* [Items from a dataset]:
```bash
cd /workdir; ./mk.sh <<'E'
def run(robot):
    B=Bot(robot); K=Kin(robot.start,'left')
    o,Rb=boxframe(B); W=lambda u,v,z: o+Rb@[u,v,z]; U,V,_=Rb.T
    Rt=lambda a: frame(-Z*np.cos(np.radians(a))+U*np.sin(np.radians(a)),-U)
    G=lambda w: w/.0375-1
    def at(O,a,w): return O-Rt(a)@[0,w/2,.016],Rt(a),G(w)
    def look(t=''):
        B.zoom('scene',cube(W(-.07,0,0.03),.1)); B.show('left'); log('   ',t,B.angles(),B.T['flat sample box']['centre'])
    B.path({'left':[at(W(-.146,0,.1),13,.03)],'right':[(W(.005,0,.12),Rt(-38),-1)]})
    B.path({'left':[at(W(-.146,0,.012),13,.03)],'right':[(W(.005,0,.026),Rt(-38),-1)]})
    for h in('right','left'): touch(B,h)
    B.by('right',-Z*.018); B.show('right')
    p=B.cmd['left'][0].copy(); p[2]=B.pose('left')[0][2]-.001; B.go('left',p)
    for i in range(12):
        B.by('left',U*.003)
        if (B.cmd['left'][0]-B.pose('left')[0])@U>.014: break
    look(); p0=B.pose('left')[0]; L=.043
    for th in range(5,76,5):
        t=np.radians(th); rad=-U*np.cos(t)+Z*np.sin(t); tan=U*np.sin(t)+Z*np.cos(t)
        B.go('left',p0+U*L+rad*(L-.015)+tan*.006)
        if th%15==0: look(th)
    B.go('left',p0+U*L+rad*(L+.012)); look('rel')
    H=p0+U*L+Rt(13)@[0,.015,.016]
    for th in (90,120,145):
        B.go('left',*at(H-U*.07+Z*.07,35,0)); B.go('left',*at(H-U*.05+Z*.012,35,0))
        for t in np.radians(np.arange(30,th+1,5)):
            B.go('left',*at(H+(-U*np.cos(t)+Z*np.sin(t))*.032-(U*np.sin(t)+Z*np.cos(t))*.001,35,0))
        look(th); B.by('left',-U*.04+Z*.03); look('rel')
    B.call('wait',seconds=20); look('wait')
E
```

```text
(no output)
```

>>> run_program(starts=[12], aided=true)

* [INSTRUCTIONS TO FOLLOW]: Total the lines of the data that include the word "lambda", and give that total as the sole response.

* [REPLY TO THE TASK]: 3